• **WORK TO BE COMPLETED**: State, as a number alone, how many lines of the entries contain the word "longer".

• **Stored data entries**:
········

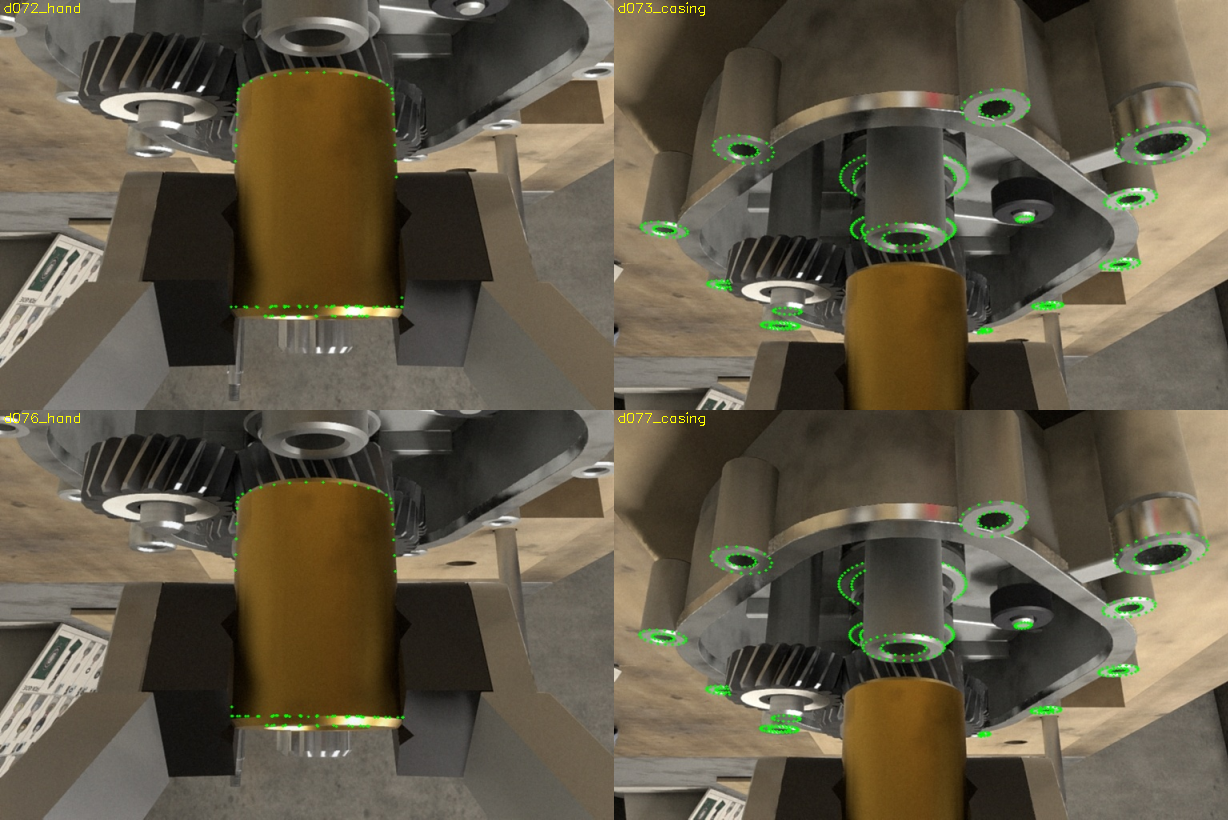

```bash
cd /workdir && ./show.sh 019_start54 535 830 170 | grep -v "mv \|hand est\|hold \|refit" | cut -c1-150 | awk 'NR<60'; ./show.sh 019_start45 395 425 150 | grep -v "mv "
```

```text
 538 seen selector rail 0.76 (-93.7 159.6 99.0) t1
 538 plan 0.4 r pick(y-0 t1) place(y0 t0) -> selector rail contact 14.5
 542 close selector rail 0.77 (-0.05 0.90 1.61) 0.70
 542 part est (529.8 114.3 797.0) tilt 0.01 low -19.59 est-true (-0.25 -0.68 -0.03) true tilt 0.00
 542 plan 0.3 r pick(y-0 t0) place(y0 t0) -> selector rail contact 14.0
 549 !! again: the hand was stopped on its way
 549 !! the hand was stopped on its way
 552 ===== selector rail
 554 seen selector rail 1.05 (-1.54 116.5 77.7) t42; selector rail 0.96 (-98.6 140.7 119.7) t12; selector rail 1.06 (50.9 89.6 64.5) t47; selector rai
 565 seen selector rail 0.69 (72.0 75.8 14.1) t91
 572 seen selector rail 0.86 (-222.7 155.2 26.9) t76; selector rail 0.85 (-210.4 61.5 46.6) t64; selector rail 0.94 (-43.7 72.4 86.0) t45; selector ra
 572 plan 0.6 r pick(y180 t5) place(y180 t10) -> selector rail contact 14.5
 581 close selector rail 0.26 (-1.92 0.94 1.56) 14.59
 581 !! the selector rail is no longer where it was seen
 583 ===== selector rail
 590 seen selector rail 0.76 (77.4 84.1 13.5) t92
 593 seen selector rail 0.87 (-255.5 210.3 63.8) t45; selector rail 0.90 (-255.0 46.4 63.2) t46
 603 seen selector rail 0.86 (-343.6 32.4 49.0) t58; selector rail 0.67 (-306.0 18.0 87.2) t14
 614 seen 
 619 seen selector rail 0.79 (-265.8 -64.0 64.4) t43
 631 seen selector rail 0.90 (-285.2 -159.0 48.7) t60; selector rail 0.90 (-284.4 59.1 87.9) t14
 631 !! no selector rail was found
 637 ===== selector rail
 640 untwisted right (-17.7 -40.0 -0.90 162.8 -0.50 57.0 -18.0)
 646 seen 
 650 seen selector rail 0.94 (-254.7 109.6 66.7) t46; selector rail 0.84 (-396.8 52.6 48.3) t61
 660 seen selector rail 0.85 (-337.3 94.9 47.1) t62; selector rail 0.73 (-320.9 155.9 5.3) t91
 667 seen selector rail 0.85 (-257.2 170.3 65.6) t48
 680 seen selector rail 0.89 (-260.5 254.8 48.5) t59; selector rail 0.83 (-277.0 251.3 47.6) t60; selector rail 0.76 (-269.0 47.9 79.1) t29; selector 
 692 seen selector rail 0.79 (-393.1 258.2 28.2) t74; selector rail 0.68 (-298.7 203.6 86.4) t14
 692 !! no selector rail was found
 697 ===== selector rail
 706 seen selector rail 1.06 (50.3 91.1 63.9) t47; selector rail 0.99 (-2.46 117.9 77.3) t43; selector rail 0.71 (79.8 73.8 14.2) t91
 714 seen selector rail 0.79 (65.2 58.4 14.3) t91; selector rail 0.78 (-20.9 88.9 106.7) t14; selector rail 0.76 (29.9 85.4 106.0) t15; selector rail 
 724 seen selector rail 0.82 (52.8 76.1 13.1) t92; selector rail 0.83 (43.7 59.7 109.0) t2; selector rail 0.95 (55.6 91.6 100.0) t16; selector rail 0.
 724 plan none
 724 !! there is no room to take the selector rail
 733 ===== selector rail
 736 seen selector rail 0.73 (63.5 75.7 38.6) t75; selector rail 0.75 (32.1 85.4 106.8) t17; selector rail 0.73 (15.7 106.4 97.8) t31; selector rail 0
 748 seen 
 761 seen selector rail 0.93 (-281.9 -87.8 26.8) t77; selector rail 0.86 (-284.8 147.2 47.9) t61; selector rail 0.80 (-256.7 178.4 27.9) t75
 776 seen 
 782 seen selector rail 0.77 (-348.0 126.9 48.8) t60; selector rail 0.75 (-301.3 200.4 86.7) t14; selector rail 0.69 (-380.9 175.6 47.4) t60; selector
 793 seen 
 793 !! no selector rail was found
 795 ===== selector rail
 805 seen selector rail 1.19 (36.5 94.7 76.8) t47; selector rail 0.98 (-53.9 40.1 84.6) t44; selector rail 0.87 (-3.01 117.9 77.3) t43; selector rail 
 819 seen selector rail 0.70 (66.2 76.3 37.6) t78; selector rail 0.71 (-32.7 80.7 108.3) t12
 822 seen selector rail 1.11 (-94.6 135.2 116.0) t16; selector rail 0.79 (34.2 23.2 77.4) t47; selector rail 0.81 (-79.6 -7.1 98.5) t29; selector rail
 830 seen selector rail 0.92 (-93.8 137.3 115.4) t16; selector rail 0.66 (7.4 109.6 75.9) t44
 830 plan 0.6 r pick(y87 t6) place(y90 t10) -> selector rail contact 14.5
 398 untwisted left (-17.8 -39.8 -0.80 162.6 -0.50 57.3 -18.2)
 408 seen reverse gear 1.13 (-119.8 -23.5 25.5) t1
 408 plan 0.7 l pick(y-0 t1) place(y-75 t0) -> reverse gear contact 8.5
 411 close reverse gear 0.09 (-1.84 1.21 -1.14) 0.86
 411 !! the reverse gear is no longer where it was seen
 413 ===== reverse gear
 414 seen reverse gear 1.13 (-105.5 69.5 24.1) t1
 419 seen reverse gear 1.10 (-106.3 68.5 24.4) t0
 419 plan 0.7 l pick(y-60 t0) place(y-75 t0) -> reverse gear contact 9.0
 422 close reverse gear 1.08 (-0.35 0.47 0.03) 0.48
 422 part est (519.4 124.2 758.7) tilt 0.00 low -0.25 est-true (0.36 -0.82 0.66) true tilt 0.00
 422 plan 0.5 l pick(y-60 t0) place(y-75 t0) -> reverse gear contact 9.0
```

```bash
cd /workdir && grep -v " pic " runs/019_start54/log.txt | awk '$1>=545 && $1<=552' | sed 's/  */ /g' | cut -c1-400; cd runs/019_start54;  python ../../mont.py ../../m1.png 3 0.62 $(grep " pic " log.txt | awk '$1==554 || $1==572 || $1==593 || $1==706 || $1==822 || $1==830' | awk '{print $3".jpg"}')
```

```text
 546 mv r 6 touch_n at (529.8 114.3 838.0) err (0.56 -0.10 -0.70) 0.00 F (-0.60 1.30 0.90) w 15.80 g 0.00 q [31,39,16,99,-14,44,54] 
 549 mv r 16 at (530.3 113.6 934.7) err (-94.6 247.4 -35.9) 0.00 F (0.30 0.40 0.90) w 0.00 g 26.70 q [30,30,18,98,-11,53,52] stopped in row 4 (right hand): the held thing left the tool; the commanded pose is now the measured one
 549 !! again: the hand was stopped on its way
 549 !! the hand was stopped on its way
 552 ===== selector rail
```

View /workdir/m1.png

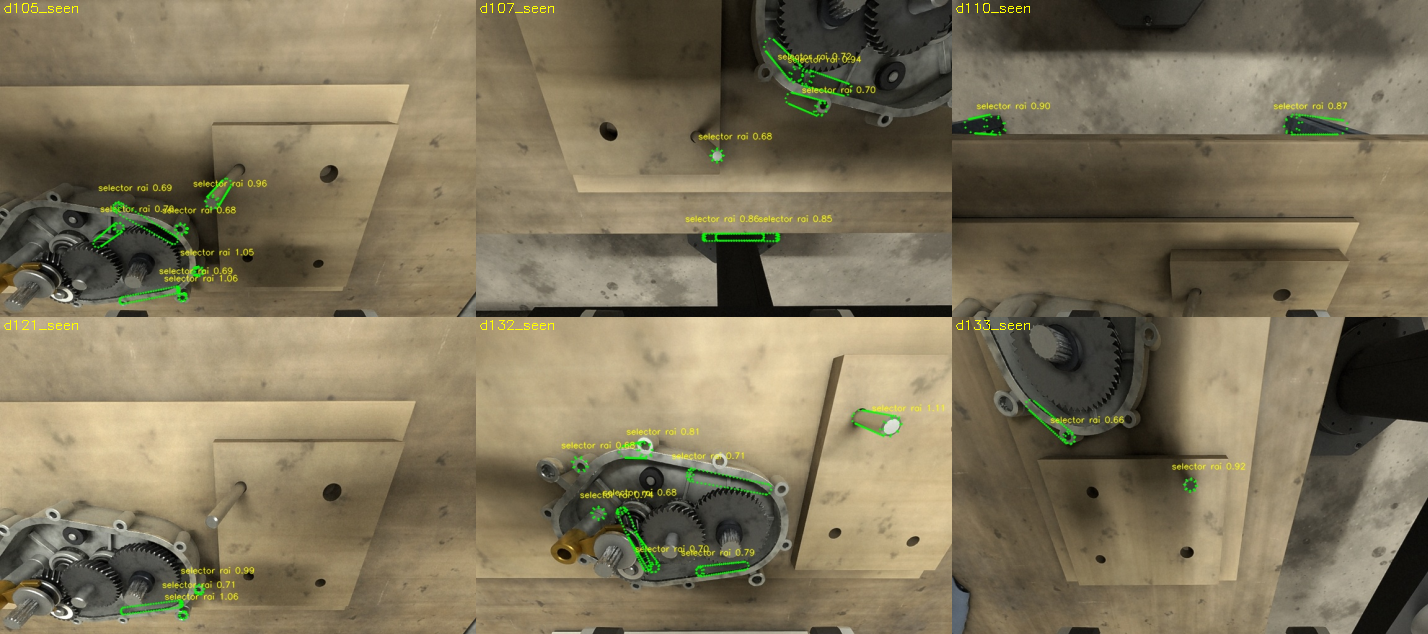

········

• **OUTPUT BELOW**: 2